The Telstra Super Balanced fund, the fund for Telstra employees, produced an average annual return over the same period of 7.8 per cent. That puts the fund in equal-second place with QSuper Balanced, the fund for current and former Queensland government workers, and ESSS Growth, a fund for Victorian state government employees. Giant industry fund AustralianSuper is in the top 10, with its Balanced option producing a return of 7.6 per cent.

Employers have outsourced most of the small corporate funds because they do not have the economies of scale to keep fees down. These winning corporate- and public-sector funds have scale. They also have good in-house investment management and good outside consultants.

Non-profit industry funds, which include industry funds, corporate funds and public-sector funds, occupy six of the top-10 places over 10 years. Not a single "for profit" fund makes the top 10. One of the reasons for the good performance of corporate- and public-sector funds is their low costs. Membership is limited to their large number of existing and former employees. That means they spend less on marketing than those funds trying to grow their membership by reaching the public.

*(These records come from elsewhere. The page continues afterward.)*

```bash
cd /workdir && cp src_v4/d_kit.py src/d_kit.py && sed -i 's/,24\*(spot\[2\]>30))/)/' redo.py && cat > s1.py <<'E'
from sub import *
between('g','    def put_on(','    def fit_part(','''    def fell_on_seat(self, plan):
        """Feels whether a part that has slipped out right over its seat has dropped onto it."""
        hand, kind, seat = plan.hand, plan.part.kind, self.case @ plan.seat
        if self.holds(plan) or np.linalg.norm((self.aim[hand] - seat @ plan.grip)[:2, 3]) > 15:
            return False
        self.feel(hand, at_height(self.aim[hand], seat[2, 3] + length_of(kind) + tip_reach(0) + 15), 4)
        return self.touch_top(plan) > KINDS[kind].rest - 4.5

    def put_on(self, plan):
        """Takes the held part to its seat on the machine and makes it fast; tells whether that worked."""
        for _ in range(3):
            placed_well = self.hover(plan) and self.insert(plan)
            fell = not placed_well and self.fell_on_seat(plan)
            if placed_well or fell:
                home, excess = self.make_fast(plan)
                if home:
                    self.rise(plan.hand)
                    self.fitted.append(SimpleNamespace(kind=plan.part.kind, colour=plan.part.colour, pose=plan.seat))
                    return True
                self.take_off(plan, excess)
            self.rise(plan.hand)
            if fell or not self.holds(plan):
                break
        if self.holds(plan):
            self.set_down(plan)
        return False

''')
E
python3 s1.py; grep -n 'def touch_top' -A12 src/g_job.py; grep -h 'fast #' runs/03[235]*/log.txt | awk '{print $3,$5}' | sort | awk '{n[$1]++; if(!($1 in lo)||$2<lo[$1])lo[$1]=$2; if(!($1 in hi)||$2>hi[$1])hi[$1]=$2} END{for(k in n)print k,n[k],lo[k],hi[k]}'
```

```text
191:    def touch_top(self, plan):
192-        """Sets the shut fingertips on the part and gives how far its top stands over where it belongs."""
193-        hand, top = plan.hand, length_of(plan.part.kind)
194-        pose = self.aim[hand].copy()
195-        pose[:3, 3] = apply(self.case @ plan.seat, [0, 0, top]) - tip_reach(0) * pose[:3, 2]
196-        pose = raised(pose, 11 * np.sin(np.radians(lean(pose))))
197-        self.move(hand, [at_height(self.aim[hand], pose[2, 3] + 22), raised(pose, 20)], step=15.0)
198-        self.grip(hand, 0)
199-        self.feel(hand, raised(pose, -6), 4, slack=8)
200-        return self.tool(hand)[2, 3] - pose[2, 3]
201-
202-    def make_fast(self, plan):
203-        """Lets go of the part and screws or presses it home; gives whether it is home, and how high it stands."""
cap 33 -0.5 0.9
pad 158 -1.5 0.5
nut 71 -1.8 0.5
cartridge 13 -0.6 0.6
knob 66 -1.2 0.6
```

The hazards of putting too much store on the one-year performance are shown by the fact that eight of the top-10 long-term performers do not figure in the top 10 for the year to June 30. According to Chant West numbers, the median-performing fund produced a return of more than 15 per cent for the year. That was the best one-year return for 16 years. But fund members have to be careful if they are tempted to switch to one of the better performers based on the one-year numbers. There are almost always factors about the way a fund invests that help explain why it is at the top of performance league tables for the year.

Sharemarkets have performed particularly strongly over the past year. Australian shares have produced a total return (including dividends) of more than 20 per cent. Global shares have produced a total return of more than 30 per cent.

Most people are invested in their super fund's "balanced" investment option. These spread the money between the asset classes but some invest more in shares than in other classes such as fixed interest. At any time of the market cycle some funds will be favoured over others. Over the long term, those swings and roundabouts tend to even out.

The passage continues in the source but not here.